Cannavaro non è dopato, l’antidoping forse sì

«Passare da dopato è una cosa che mi fa girare i c...». Diretto ed esplicito Fabio Cannavaro, arrabbiatissimo per la vicenda che lo ha visto coinvolto. Seduto in aula magna a Coverciano ha poca voglia di sorridere, lui che ha sempre il sorriso stampato in faccia. Tutta colpa di quell’antiallergico a base di cortisone che lui non voleva certo nascondere. «Un’ape mi punge, il braccio mi si gonfia, faccio l’iniezione per evitare danni seri, chiedo l’esenzione e dopo 40 giorni mi ritrovo sulle prime pagine dei giornali come un dopato - lo sfogo del difensore della Juve -. Quando è successo, mi sembrava di sognare. È la seconda volta che mi ritrovo gratuitamente sui quotidiani per una storia del genere».
Il precedente è quel filmato spuntato fuori nel 2005 in cui Cannavaro, alla vigilia di una finale europea a Mosca con il Parma (era il 1999), appariva con una flebo attaccata al braccio. «Quella volta feci io una cazzata a farmi riprendere con la telecamera - ammette il calciatore napoletano -. Ma quella sostanza (si trattava del Neoton, composto a base di creatina, ndr) non era doping e non lo è adesso. Stavolta la cazzata è della Juve e mi sono arrabbiato. Anche allora mi venne il dubbio che quel baccano fosse spuntato perché vesto il bianconero. Altro che doping: sono cresciuto nel rispetto delle regole, la mia carriera è stata tutt’altro e così sono arrivato a 37 anni. Ci mancherebbe solo che qualcuno non mi credesse: ho la coscienza a posto e questo sospetto non me lo voglio portare dietro. Ma all’estero ormai ha girato la mia immagine legata al doping e questo non è positivo per me. I fatti erano chiari a tutti e qualcuno, giornale o televisione, ha davvero esagerato».

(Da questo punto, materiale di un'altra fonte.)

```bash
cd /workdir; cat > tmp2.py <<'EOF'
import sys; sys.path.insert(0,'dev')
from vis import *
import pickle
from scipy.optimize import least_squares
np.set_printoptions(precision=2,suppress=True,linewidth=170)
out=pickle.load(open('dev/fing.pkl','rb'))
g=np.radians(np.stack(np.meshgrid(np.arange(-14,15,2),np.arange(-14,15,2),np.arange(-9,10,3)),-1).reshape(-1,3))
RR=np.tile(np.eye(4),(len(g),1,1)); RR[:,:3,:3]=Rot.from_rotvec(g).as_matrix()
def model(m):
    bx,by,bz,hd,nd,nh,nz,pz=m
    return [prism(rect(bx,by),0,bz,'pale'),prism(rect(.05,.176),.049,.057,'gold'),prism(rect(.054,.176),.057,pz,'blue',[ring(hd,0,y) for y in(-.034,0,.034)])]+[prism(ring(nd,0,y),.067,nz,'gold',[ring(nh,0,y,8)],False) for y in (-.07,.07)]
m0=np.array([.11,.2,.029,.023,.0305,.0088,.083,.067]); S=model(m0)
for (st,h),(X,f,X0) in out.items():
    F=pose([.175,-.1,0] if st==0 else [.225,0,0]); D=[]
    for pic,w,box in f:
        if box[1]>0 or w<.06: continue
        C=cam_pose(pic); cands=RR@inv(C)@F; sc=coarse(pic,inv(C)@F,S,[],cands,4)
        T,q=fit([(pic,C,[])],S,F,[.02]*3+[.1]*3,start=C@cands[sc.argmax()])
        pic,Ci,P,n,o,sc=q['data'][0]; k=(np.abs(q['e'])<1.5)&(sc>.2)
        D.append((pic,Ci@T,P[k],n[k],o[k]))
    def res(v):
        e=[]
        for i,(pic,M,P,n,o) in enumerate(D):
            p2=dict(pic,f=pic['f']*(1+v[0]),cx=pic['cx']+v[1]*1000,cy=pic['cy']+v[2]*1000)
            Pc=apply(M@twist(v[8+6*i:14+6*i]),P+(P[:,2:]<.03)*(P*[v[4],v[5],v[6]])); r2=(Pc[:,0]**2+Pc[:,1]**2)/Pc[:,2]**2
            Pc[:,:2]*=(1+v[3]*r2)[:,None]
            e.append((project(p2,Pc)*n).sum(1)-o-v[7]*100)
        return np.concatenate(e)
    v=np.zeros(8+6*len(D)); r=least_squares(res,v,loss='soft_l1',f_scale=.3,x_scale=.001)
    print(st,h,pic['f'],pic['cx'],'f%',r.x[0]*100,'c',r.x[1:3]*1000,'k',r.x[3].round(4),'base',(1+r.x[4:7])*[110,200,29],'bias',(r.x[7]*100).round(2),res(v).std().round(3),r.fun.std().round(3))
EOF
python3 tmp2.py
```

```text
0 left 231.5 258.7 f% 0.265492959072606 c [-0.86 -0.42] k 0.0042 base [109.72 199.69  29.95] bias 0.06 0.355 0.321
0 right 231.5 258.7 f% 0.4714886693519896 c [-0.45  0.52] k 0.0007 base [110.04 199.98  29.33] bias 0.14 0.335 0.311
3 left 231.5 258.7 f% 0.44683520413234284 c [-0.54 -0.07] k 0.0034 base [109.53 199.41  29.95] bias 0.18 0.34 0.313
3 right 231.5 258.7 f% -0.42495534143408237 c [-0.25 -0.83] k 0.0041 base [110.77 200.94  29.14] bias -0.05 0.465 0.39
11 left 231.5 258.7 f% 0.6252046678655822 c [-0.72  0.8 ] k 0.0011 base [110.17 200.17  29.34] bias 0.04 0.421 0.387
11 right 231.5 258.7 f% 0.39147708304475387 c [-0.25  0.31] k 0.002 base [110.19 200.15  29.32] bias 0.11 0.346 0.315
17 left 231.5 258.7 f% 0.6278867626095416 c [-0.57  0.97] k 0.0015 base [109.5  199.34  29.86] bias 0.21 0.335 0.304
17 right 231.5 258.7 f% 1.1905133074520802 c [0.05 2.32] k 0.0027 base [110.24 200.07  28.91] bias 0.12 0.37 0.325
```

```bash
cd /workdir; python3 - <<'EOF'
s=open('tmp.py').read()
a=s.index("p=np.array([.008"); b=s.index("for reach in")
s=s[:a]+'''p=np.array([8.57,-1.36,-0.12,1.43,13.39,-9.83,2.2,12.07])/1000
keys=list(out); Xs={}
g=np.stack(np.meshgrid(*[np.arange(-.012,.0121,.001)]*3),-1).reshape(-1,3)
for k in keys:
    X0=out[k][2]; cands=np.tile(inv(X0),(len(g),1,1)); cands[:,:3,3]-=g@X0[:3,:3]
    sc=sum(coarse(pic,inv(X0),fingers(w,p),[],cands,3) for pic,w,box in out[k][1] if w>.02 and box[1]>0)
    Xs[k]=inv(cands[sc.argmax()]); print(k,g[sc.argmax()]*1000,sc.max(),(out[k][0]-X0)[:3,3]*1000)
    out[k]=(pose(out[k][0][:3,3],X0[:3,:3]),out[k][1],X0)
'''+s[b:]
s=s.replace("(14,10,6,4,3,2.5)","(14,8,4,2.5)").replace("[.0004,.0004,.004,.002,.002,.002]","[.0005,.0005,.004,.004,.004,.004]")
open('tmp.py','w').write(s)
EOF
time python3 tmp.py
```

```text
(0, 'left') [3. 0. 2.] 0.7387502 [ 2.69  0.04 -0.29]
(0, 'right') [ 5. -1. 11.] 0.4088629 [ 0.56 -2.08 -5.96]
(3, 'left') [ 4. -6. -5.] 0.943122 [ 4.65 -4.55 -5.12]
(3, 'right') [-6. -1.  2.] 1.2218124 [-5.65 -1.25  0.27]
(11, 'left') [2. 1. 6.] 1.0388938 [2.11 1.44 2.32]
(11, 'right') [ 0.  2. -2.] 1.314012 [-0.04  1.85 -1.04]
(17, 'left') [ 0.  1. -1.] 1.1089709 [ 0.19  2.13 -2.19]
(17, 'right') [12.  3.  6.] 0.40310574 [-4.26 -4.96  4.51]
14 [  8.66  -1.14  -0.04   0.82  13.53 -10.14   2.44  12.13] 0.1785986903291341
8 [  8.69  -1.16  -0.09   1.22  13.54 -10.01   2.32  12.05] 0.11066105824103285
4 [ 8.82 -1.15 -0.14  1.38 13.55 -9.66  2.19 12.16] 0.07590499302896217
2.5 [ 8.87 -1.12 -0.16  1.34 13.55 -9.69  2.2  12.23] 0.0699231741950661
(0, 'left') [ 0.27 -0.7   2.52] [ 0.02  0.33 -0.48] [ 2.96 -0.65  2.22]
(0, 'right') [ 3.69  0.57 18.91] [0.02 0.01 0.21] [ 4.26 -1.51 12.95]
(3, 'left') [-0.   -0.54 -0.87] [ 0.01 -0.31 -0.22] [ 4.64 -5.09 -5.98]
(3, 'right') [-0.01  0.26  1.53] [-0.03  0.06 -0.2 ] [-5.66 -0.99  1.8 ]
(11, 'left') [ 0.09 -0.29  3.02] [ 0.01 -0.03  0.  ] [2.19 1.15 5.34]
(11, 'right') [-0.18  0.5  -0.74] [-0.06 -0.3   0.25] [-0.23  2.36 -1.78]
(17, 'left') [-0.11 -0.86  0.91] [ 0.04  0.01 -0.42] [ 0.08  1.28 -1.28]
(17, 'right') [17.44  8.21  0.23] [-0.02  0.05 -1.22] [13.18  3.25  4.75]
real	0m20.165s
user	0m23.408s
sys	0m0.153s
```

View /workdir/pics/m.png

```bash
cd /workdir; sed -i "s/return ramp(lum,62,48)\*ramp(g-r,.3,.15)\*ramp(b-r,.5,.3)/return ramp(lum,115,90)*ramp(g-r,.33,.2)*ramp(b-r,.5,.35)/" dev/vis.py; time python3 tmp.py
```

Sfogo legittimo, in fondo la storia era nata e morta in un pomeriggio. «Quella di Cannavaro è stata solo una vicenda burocratica - precisa Pino Capua, presidente della Commissione nazionale antidoping -, la Procura del Coni ha chiarito tutto, il calciatore è assolutamente innocente. Si può dire che il caso Cannavaro non sia mai esistito». E ieri l’attesa archiviazione del Tribunale nazionale antidoping ha chiuso il caso. «Se riesco ad alzare la Coppa anche in Sudafrica, prometto che mi tolgo di mezzo, altrimenti a smettere non ci penso proprio...», la chiosa del capitano azzurro.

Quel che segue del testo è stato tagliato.